By that time his mother had been so desperate to see him that she hadn’t even questioned why he didn’t come to Istanbul. It was astounding how quickly people managed to get used to such abnormal circumstances.
When he reached the rear of the plane, Mustafa Kazancı stopped in front of the toilets, right behind two men in line. He heaved a sigh as he thought about the evening before. Rose didn’t know that on the way home from work, he had stopped by a corner in Tucson he had secretly been visiting every now and then for the last ten years. The shrine of El Tiradito.

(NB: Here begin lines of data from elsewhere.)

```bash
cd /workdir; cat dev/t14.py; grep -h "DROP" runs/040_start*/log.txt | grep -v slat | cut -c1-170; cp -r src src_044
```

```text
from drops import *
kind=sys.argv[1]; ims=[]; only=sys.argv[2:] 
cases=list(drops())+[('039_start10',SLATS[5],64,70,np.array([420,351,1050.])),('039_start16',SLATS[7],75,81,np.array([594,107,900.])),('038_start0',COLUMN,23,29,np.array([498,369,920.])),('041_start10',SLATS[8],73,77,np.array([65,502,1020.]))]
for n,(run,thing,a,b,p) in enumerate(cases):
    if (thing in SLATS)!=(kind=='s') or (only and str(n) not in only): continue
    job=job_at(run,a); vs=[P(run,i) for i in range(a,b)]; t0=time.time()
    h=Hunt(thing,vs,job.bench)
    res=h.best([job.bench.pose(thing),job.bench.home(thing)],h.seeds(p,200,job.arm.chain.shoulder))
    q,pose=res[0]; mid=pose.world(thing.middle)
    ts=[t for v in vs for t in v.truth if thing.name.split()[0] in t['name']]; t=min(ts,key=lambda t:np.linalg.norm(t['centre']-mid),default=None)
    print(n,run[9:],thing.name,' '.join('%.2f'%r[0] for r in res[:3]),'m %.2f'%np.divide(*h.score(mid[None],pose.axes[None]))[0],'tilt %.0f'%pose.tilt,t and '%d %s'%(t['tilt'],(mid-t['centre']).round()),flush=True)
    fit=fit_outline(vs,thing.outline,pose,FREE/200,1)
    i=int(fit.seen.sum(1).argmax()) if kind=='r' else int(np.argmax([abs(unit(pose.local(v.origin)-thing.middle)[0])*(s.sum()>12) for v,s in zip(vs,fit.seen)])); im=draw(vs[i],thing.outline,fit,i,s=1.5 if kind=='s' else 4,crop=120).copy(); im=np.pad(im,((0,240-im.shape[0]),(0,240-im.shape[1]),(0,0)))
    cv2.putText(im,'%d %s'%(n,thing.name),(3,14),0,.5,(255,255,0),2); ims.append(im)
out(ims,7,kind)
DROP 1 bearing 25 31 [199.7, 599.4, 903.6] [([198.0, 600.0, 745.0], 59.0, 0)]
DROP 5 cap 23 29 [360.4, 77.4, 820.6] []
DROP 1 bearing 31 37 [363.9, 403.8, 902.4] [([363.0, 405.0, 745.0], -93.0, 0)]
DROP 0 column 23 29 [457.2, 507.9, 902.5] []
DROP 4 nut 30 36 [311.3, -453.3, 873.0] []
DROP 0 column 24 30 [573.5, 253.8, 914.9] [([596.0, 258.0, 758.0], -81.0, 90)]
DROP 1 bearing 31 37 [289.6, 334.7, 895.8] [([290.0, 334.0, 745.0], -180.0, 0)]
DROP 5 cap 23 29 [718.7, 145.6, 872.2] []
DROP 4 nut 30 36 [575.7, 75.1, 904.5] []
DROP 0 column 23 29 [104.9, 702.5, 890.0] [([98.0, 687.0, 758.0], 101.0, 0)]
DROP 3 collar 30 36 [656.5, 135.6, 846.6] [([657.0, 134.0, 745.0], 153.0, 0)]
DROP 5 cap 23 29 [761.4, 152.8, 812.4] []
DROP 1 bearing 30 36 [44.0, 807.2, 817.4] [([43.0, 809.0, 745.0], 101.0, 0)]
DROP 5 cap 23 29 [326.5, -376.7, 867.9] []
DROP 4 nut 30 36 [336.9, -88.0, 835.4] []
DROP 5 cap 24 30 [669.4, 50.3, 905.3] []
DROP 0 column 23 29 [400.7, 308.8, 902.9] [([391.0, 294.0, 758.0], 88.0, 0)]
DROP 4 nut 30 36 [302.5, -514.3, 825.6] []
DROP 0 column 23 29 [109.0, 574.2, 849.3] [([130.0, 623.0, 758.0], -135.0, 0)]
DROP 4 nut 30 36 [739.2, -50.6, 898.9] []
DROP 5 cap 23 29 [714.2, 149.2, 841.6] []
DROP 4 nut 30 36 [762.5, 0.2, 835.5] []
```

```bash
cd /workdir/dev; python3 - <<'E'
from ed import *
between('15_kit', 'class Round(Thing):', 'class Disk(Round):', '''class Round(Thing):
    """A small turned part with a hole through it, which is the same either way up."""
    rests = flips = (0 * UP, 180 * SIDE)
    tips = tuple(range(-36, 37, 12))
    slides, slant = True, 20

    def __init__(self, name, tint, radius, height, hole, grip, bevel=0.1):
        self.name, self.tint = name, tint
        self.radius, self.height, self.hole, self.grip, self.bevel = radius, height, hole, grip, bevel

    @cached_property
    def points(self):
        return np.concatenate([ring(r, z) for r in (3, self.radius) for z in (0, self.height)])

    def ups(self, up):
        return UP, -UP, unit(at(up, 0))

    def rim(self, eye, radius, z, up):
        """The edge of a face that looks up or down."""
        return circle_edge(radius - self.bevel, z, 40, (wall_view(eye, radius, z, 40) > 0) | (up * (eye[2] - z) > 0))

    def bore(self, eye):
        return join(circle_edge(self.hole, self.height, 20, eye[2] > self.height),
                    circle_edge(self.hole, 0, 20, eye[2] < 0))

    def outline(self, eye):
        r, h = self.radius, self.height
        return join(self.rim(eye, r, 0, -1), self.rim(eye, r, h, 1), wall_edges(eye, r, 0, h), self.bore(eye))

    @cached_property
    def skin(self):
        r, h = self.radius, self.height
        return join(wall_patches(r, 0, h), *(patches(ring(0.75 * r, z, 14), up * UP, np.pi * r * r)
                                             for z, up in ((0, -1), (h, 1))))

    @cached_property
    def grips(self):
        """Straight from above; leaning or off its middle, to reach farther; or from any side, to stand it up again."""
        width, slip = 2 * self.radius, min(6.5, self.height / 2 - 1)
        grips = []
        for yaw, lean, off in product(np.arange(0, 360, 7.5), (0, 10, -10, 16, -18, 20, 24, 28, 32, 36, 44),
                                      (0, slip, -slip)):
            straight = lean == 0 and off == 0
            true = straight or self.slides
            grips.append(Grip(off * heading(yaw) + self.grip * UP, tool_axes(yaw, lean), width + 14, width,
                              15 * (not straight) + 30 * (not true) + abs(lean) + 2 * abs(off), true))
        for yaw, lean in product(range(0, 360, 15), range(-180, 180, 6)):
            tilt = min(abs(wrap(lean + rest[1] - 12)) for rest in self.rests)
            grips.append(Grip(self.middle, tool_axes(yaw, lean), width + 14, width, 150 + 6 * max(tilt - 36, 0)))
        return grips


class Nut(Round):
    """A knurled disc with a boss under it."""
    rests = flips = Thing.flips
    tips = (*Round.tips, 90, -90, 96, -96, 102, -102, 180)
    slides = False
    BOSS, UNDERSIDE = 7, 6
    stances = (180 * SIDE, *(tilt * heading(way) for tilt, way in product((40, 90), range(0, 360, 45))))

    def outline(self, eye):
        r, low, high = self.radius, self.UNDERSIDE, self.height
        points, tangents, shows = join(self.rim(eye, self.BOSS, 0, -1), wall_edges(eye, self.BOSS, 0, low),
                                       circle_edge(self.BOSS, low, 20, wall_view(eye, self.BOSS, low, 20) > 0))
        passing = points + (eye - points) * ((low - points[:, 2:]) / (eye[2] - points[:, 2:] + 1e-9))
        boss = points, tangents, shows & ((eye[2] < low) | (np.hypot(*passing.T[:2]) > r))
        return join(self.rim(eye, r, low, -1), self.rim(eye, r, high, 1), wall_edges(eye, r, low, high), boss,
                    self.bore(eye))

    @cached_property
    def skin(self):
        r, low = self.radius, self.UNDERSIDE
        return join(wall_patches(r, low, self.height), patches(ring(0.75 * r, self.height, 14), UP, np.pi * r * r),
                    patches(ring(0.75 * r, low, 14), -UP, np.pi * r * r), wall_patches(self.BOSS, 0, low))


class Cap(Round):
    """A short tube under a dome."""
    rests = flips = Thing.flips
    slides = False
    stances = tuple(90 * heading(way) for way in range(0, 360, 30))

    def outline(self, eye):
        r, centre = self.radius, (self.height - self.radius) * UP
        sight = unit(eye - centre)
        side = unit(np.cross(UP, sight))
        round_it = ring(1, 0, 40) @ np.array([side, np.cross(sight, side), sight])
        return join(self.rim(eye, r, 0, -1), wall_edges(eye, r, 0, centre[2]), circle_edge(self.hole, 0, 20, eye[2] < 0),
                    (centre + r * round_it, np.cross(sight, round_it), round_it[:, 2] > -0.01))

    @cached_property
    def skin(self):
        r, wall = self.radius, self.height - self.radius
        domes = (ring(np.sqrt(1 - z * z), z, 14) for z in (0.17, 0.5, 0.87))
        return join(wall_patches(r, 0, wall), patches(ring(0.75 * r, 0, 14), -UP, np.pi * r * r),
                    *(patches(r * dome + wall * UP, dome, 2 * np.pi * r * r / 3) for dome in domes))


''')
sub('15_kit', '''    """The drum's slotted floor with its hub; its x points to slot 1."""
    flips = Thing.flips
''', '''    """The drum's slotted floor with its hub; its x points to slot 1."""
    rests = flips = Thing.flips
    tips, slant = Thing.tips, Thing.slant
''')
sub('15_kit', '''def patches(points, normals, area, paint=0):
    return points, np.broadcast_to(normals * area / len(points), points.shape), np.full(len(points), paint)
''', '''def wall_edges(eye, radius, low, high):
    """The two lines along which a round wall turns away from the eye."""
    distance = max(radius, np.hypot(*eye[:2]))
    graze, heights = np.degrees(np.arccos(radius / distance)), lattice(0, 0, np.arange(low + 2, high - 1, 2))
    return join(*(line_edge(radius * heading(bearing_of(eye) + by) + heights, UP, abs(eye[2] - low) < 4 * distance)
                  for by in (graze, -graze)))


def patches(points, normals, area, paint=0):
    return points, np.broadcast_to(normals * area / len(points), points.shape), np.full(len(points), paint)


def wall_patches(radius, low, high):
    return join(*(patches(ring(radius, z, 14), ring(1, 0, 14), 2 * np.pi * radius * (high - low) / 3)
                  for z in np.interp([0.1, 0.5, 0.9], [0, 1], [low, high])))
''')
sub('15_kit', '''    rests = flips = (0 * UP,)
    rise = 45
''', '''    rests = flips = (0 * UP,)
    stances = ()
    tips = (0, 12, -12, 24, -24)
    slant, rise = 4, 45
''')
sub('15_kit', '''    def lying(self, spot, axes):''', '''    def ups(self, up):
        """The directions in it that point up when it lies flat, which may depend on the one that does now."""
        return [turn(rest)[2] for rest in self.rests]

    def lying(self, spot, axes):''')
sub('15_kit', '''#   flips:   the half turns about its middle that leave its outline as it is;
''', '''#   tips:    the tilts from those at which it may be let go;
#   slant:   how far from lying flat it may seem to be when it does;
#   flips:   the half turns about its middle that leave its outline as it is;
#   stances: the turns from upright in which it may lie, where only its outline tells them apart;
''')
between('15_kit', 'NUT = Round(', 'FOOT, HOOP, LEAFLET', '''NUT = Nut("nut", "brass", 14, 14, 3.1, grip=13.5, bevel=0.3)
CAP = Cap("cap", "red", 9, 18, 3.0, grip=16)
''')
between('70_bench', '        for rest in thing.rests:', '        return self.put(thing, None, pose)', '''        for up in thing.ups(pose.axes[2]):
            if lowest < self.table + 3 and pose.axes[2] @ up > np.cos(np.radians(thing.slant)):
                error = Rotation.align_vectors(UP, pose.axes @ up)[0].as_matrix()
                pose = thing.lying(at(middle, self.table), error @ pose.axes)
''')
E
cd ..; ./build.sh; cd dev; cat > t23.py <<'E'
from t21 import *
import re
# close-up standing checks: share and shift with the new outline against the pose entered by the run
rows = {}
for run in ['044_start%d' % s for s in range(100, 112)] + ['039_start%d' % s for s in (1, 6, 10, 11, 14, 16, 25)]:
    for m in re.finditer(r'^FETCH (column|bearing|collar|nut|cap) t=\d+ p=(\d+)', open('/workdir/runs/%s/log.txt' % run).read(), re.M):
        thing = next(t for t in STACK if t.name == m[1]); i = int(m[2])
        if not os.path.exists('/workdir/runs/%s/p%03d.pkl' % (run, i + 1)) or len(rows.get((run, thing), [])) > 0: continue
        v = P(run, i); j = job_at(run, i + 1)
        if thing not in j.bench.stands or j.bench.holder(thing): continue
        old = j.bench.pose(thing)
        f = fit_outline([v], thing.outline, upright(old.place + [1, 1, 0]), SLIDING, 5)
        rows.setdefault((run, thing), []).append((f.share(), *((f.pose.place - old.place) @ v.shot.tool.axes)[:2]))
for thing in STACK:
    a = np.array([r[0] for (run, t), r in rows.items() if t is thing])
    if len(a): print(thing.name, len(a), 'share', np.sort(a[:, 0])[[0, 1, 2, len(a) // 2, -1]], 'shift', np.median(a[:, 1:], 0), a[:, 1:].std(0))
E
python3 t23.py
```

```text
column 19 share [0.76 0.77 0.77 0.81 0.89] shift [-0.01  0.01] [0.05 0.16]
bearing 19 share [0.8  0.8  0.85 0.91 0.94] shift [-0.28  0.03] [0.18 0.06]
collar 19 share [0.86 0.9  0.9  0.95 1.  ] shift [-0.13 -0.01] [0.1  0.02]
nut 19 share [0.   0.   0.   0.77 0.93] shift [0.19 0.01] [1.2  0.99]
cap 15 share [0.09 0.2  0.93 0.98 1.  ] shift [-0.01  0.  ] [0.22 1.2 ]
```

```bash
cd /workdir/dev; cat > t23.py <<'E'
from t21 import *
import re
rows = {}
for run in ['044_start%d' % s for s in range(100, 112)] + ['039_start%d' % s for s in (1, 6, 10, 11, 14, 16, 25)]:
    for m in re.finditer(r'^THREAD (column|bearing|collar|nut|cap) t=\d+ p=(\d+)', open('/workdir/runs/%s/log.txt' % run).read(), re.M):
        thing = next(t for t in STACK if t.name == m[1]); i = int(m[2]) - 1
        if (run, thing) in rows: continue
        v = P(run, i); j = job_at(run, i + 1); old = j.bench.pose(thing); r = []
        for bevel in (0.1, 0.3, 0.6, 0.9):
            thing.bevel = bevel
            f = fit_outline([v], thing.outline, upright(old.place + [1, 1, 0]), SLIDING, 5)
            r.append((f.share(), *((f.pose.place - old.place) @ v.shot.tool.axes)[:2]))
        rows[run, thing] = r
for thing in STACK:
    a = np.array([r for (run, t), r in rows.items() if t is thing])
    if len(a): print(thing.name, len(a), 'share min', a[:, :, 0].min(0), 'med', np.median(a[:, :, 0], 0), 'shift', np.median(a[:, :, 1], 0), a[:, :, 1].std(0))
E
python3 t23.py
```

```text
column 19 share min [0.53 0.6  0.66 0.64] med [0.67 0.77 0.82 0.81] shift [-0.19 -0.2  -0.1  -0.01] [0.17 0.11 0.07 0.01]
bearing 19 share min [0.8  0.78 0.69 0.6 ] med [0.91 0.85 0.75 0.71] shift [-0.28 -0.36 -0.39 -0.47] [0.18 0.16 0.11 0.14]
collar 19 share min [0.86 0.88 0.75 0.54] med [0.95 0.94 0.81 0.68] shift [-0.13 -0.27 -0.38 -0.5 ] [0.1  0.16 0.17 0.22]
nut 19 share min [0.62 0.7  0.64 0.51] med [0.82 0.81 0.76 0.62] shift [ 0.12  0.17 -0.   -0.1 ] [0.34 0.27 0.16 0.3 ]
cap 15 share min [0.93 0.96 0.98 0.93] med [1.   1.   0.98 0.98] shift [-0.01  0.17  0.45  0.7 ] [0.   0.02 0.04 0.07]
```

It was a modest, out-of-the-way place in downtown Tucson, the only shrine in America dedicated to the soul of a sinner, reported the historical plaque there. The soul of an excommunicate, a
tiradito,
an outcast. Today nobody knew much about the details of the story, which went back to the mid-nineteenth century; who exactly the sinner was, what exactly his sin was, and more significantly, how he had ended up with a shrine dedicated to his immoral name. Mexican immigrants knew more about him than others, but then again, they were inclined to share less with outsiders. But Mustafa Kazancı wasn’t interested in investigating historical details. Suffice it to know that El Tiradito was a good man, at least no worse than the rest of us, and yet he had committed awful deeds in the past, mistakes base enough to turn him into a sinner. Yet he had been spared and given what many a mortal lacked, a shrine.
So last night Mustafa had visited the shrine again, tormented by thoughts. Though small, Tucson was large when it came to holy places and he could have gone to a mosque if he desired. The truth is, he wasn’t a religious man, and never had been. He needed no temples or holy books. He did not go to the El Tiradito to worship. He went there because that was the one holy place that didn’t compel him to change into someone else in order to welcome him. He went there because he liked the feeling of the place, unpretentious and yet imposing and gothic at the same time. The mixture of Mexican spirits with American mores, the dozens of candles and
milagros
placed by different people, perhaps sinners themselves, the folded papers in the walls where visitors confessed and hid their sins—all appealed to him in his present mood.
“Are you all right, sir?” It was the stewardess with the sapphire eyes.
He gave a curt nod and answered, this time in English.
“Yes, thank you. I’m OK. Just a bit airsick. . . .”
Under the velvety light of a streetlamp penetrating the curtains, Auntie Zeliha lay slumped with the cell phone still in her hand, the vodka bottle leaning against her chin, and the cigarette still lit in her other hand.
Auntie Banu tiptoed into her room. Briskly she smothered the smoldering blanket and stubbed the cigarette butt out in the ashtray. She grabbed the cell phone and placed it on the cupboard, took the vodka bottle and hid it under the bed, then tucked her sister under the bedsheet and turned off the lamp.
She opened the windows. The air was crisp with the salty tang of a sea breeze. As the smoke and smell inside the room wafted out, Auntie Banu looked at her youngest sister’s pale face, tired beyond her age. In the dim, yellowish light filtering in from the outside, Zeliha’s face had grown incandescent, as if alcohol and sorrow had given her a radiance rarely encountered in nature. Auntie Banu softly kissed her on her forehead, compassion welling in her eyes. She then glanced left and right at her two
djinn
who had been carefully watching her every move from their usual places on her shoulders.
“What are you gonna do, master?” asked Mr. Bitter, a tinge of gloating in his voice. He did not bother to hide his delight in seeing his master so helpless and distressed. It always amused him to see the powerlessness of the mighty.